As part of America's largest generation, Millennials are on target to make an enormous cultural and economic impact. Millennials make up one-third of the population. The first wave is entering their 30s and establishing themselves as professionals. Then there will be four generations in the workplace. And they will be providing care for six generations.

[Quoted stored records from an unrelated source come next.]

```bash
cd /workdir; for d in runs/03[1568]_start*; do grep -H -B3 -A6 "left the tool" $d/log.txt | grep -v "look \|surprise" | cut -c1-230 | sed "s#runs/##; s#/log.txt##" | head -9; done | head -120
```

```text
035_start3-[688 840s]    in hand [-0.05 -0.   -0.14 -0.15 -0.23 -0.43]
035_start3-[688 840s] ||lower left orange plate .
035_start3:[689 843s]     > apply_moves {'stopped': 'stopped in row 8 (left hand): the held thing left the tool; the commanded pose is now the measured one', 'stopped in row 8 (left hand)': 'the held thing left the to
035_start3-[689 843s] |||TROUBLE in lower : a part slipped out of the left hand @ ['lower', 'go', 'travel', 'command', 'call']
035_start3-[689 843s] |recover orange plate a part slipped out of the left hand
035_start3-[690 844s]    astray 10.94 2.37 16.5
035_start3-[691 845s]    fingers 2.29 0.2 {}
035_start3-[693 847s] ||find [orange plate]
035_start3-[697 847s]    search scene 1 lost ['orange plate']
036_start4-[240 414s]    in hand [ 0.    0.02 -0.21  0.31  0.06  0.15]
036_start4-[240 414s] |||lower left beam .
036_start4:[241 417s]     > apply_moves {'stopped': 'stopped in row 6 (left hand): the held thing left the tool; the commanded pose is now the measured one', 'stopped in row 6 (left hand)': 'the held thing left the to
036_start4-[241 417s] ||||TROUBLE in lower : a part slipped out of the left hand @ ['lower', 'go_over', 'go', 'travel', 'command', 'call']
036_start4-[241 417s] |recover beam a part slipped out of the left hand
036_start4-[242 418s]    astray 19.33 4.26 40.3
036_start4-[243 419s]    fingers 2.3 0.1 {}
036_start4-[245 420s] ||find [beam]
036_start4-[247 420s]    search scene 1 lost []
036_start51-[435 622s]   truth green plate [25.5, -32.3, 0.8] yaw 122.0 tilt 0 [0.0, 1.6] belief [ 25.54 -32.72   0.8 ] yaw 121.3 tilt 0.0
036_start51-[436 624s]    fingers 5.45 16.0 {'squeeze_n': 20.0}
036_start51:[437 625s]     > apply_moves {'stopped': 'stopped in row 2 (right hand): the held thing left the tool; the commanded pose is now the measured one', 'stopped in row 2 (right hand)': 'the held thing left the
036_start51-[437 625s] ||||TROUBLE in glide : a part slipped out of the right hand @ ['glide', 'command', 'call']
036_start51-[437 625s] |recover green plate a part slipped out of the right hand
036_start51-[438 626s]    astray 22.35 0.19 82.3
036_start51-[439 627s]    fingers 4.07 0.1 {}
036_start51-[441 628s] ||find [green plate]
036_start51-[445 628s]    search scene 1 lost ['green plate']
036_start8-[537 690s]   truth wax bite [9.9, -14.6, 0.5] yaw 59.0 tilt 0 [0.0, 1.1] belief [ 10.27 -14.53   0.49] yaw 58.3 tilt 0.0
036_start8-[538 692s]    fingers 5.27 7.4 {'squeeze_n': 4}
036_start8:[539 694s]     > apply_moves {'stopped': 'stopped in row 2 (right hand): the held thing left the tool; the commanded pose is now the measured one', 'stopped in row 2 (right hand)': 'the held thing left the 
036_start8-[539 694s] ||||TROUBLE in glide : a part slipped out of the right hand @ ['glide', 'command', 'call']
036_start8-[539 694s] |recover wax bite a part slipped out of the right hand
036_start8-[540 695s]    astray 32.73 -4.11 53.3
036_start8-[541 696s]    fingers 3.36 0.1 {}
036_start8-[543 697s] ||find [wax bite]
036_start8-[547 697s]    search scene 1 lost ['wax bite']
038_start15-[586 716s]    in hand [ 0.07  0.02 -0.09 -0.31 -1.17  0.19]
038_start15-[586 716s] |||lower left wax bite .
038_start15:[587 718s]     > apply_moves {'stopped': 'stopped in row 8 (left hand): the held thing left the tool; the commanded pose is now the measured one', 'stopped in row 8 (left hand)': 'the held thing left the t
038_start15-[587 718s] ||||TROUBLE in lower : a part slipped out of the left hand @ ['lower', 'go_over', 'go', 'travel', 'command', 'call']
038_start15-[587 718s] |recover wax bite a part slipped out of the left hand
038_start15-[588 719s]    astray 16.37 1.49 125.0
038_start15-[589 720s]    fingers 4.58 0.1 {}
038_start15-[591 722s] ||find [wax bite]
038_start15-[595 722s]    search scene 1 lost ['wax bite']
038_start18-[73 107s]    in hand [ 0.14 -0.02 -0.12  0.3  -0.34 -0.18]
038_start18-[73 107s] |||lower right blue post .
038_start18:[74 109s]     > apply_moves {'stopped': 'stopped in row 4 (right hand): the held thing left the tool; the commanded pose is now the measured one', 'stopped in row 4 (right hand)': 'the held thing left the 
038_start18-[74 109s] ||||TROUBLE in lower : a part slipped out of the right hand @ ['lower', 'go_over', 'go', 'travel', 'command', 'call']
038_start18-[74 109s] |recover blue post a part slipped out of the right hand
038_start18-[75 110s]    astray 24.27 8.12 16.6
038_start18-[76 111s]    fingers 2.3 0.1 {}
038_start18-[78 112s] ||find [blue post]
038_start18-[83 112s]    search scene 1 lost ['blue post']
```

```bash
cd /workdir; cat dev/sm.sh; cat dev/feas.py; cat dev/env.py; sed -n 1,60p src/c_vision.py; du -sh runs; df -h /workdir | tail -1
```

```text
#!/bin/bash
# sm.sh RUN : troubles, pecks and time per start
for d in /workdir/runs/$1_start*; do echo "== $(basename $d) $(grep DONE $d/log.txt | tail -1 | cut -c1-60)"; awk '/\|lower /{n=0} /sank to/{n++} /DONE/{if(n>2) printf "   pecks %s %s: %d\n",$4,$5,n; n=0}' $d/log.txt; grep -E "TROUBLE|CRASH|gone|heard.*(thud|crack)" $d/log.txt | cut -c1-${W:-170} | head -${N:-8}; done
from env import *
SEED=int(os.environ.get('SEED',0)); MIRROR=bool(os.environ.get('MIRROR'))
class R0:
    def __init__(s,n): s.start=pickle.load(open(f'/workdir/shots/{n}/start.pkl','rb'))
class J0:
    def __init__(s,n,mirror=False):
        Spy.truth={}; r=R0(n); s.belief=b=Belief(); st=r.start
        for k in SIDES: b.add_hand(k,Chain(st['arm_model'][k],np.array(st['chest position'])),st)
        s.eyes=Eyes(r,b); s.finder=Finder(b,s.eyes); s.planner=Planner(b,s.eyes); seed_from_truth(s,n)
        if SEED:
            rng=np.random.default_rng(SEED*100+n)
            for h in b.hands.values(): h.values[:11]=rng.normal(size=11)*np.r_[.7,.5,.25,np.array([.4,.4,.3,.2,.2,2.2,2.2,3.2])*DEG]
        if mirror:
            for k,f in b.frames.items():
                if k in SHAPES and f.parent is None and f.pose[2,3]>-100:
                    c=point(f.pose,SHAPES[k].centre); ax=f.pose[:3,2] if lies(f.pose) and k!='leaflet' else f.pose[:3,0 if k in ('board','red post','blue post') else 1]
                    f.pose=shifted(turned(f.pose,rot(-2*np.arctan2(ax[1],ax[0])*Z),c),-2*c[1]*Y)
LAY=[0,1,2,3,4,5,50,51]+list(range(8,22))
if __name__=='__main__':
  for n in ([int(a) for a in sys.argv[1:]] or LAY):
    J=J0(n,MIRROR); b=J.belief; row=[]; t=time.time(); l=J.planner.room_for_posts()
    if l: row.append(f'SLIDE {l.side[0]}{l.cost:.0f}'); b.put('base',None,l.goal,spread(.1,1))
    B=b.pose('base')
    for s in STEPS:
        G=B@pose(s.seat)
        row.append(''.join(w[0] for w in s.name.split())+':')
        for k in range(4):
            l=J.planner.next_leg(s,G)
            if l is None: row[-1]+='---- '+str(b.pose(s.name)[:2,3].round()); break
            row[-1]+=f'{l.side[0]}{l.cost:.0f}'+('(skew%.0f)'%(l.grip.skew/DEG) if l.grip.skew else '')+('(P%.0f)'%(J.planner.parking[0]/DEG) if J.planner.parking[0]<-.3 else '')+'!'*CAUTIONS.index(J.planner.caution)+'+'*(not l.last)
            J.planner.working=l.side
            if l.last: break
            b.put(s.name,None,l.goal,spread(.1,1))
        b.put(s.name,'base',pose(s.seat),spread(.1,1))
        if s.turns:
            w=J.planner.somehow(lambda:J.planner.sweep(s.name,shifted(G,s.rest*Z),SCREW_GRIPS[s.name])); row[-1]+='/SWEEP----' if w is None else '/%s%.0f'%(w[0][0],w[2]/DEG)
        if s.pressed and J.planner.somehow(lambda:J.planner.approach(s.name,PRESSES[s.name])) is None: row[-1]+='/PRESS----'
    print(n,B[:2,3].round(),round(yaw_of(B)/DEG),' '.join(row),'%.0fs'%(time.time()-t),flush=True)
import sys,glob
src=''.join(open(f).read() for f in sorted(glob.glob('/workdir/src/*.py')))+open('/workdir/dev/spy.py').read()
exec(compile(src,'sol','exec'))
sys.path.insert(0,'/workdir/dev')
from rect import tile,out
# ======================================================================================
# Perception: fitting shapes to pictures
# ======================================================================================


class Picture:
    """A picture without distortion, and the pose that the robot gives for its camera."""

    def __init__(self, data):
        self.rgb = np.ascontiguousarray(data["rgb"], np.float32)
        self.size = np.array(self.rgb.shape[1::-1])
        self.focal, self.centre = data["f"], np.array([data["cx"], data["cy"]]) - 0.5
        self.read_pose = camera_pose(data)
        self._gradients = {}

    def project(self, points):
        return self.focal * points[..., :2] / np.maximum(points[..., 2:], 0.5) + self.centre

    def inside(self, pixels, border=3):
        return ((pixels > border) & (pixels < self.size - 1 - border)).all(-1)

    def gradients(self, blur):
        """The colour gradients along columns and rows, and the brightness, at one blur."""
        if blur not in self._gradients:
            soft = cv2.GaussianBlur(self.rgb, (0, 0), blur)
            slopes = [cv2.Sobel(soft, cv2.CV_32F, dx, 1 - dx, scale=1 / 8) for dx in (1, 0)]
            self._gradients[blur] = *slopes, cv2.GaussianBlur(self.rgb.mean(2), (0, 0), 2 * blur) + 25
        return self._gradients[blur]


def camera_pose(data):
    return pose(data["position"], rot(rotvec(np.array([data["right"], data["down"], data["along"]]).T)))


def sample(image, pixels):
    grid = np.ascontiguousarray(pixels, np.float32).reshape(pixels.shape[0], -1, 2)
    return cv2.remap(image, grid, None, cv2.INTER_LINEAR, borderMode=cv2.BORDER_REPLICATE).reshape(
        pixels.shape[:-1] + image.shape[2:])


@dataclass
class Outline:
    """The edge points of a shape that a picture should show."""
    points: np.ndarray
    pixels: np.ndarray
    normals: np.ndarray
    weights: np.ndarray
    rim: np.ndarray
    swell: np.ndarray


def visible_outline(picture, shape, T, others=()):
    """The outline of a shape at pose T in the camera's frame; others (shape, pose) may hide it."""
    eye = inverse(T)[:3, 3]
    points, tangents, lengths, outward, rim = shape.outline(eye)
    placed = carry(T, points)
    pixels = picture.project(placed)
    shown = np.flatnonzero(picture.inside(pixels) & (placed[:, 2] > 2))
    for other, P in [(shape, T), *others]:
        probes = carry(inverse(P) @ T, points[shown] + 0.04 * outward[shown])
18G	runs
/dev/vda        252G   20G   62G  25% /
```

For Millennial dentists, bridging the generation gap will be crucial to success. Each generation grows up under the influence of events that happen during their formative years. Understanding the 'style' and needs of each group is important. It will allow you to provide excellent care. You will also grow your patient base. In addition, it will create employee satisfaction since several generations will be working together. Let us look at the generations you may encounter in your practice.
Greatest Generation: Born between 1901-1924. This group is elderly, but also quite proud. You may have some as patients.
Dental issues: Lack of dental care in childhood and during the Great Depression may have caused chronic problems. Since Medicare Parts A and B do not cover dental care, ages 75–84 (22.3%) and 85 and over (19.9%) have dental insurance. With Medicare Advantage Plans, which include dental and vision, 63% of Medicare Advantage enrollees are 70 or older.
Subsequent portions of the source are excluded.